Doug Ford has won a large majority government in Ontario, a victory that serves as a reminder that the Progressive Conservative Party ruled Ontario for much of the 20th century.
The 42-year unbroken run from 1943 to 1985 was no coincidence. The Ontario PC of the 20th century continued to evolve and win election after election.
In turn, political scientists of the time identified an “Ontario political culture” that valued restraint and cautious progress. With leaders like Bill Davis and his famous line that “blend works”, PC and Ontario seemed made for each other.
The idea of a sustainable and liberal Ontario political culture took a hit in the 1990s when the province reached the so-called Common Sense Revolution of first the NDP and then Mike Harris PC. But it was restored with the arrival of Dalton McGinty, who, despite being a moderate, reflects the immaculate but adaptable leadership of the 20th century PC tradition.
The concept took another hit in 2018 with the election of apparently un-blinded Doug Ford. But the results of the 2022 Ontario election show that the tradition is alive and well.
Ford has positioned itself in a longstanding tradition of adaptable Ontario PCs and an enduring provincial political culture.
‘get it done’
Years earlier, Western University political scientist Sid Noel argued that: “More than the people of any other province … Ontarians define political leadership in terms of managerial ability.”
The 2022 PC’s slogan, “Get it Done,” coincides perfectly with Noel’s 20th century thesis.
The change is remarkable.

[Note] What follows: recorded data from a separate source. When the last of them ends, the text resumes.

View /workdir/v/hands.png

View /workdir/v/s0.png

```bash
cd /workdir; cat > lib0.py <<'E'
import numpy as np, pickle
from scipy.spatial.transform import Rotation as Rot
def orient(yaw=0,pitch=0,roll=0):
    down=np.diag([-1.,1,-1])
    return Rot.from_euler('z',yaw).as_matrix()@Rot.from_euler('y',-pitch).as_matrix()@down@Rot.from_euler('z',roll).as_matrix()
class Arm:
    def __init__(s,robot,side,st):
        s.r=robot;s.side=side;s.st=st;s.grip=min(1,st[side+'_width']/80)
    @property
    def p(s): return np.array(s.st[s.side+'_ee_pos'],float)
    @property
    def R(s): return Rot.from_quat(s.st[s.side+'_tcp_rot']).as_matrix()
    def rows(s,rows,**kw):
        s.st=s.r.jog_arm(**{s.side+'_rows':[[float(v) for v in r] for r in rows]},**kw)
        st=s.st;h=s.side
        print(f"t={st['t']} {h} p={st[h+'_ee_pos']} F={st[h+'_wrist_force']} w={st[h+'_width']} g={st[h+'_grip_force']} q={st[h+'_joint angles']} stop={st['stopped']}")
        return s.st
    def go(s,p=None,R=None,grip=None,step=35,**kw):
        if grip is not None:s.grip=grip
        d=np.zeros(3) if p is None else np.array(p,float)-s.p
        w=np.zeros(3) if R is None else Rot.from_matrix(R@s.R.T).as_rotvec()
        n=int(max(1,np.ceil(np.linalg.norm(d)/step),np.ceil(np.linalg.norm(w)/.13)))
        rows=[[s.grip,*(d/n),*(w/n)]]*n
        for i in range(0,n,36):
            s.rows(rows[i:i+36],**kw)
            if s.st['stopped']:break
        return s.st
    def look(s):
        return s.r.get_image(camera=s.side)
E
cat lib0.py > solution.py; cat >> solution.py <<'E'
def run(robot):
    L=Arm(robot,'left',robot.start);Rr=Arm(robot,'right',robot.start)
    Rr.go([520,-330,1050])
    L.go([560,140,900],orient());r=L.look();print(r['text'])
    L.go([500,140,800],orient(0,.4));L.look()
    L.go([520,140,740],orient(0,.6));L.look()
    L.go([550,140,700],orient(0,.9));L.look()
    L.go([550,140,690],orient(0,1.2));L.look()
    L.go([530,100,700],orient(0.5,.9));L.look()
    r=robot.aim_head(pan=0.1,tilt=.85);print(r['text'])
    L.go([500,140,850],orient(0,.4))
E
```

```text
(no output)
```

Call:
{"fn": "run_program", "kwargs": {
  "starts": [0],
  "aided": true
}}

Two and a half years ago, it looked like the 2022 election would almost certainly be a referendum on Ford. To some extent it still was. But while some people greatly dislike Ford, he was not the one to be polarizing in 2018.
Rather, Ford and his party have progressively portrayed themselves as capable managers who will meet Ontario’s needs in 2022. Whether his policy record really is a different story. The point is that he successfully convinced Ontarians that they were the best party to run the province.
It wasn’t really an election about divisive issues. The biggest exception was the proposed highway 413, which was promised by the PC and opposed by other parties. Instead, PC managed to make it a retail poll about instant items for sale, more than big concepts and philosophies.
It was built to Ford’s strengths. He is not a traditional thinker or a liberal. Rather, as he clearly states in his book Ford NationThe political philosophy of the Ford family is simple: “customer service.” Ford views politics on an individual, taxpayer and customer base, far more than in the spirit of broader systemic issues and challenges.
a promise extraordinary
The retail focus for an astounding series of promises in all directions during the election campaign, as played by other parties. Many of the promises seemed random and unrelated to broad ideas.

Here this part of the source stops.